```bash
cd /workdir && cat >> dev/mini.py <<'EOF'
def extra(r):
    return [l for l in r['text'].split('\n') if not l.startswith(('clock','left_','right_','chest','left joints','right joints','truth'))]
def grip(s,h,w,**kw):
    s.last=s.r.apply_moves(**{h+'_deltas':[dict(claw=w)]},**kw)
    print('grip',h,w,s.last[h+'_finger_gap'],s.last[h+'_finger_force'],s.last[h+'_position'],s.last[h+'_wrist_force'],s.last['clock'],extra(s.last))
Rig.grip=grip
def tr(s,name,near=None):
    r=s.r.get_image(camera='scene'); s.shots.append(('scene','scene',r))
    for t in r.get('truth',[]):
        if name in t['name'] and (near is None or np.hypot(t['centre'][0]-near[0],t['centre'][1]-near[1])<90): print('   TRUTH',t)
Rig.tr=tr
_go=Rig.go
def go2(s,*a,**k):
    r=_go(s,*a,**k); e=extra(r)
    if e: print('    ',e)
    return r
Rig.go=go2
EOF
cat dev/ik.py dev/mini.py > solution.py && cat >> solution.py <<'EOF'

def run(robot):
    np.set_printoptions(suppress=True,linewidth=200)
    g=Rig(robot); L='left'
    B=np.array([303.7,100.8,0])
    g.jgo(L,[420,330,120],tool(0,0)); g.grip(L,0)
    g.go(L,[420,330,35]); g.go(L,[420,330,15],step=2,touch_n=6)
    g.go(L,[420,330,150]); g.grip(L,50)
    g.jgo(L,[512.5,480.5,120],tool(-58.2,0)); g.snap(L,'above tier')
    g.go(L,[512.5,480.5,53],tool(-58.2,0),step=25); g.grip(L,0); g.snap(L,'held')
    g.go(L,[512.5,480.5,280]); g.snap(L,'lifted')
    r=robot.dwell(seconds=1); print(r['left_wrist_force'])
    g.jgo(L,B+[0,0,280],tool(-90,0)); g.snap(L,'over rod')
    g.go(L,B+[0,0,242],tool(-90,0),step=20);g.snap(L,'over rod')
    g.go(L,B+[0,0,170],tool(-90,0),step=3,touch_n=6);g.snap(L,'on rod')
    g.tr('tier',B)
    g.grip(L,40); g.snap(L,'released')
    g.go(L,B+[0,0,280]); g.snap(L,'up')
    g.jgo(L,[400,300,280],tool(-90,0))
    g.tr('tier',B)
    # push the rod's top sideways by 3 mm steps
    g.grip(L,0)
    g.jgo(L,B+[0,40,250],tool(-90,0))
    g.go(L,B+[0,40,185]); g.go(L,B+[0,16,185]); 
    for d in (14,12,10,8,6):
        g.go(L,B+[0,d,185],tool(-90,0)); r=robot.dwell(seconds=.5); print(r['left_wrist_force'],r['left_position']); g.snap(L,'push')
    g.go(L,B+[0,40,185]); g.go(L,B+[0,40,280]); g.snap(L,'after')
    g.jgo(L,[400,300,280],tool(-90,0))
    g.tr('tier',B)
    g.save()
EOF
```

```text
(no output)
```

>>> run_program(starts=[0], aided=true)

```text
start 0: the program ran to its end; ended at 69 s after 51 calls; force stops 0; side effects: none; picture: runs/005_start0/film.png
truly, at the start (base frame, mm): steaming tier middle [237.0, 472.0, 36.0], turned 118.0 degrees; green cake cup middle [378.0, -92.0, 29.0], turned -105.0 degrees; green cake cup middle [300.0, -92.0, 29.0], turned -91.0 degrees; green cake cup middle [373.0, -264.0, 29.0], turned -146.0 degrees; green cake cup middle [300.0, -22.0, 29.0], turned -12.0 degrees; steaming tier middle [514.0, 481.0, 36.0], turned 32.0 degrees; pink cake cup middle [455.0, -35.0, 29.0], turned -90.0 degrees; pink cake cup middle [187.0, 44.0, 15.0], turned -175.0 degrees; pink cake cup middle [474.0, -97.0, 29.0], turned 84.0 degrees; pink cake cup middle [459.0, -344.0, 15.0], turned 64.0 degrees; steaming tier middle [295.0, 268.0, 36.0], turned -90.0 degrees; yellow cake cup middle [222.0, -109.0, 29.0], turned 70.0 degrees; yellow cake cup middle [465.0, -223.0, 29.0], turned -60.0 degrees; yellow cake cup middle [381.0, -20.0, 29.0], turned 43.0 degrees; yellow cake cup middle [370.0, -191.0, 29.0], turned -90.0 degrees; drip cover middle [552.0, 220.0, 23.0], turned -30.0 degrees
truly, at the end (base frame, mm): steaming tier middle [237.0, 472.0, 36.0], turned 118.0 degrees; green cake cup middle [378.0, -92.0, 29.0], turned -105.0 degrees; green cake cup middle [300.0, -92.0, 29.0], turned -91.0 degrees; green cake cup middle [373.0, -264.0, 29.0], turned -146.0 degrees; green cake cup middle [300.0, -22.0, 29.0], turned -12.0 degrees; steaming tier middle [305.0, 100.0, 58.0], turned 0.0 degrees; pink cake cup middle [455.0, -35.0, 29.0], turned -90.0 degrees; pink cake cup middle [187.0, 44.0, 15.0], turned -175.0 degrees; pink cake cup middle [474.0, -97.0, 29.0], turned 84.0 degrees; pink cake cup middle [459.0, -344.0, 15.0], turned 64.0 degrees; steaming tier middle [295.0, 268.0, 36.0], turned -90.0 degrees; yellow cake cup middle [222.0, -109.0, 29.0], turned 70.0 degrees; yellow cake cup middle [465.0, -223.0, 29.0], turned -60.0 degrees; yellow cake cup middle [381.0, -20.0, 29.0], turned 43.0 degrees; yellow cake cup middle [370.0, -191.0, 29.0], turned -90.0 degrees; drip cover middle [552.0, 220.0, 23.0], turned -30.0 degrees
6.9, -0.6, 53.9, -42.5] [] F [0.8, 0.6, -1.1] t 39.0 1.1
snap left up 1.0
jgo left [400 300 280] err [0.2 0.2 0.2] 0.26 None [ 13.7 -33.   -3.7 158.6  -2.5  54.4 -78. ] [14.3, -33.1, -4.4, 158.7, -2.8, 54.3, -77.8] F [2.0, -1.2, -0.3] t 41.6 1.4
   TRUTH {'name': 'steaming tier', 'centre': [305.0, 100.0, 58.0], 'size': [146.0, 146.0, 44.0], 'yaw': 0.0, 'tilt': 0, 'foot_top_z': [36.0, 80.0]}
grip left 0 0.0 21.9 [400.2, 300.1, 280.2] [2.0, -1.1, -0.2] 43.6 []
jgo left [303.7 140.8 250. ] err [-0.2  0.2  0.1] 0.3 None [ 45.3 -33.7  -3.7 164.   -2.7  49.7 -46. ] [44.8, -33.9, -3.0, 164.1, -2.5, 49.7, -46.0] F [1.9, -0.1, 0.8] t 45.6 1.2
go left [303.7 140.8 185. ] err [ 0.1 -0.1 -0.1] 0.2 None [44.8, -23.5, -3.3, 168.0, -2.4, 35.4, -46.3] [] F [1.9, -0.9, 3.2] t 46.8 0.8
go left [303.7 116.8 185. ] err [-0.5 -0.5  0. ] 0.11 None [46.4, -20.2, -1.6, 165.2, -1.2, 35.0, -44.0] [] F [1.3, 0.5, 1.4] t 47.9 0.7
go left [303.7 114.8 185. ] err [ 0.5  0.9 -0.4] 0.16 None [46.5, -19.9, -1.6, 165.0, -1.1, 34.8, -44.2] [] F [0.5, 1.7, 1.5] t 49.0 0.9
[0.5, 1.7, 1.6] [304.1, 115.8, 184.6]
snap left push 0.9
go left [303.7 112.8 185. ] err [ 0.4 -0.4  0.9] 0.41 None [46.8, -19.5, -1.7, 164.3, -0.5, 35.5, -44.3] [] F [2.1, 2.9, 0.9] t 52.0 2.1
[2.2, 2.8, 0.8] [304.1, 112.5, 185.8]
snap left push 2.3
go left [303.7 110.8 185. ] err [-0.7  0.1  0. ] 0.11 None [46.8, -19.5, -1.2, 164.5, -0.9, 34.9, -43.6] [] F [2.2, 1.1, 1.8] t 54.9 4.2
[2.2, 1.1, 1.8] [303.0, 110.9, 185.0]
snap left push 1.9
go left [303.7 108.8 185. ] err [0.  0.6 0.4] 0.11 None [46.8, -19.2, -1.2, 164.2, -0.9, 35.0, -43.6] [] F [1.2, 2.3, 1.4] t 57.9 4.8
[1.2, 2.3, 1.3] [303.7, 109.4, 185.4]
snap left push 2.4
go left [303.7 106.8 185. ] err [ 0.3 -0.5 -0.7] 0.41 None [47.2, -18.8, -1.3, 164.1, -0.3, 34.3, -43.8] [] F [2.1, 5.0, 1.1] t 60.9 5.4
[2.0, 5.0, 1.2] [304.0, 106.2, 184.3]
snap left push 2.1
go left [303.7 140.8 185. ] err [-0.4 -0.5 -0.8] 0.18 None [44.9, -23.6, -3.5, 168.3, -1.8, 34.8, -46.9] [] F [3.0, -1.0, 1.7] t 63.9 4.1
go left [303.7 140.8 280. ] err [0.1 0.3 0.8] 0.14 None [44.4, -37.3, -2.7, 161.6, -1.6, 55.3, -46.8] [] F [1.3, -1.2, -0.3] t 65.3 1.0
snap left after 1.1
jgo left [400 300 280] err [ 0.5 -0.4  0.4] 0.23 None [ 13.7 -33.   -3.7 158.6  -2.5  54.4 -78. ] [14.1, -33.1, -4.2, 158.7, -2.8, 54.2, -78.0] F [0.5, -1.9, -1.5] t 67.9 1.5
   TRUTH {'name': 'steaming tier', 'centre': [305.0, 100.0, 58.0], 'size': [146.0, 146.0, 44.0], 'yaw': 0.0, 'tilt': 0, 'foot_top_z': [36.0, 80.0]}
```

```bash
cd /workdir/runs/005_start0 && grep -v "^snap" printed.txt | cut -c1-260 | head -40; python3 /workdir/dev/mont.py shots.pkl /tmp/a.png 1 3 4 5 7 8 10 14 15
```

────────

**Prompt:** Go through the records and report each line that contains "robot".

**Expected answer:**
def run(robot):
    g=Rig(robot); L='left'
    r=robot.dwell(seconds=1); print(r['left_wrist_force'])
        g.go(L,B+[0,d,185],tool(-90,0)); r=robot.dwell(seconds=.5); print(r['left_wrist_force'],r['left_position']); g.snap(L,'push')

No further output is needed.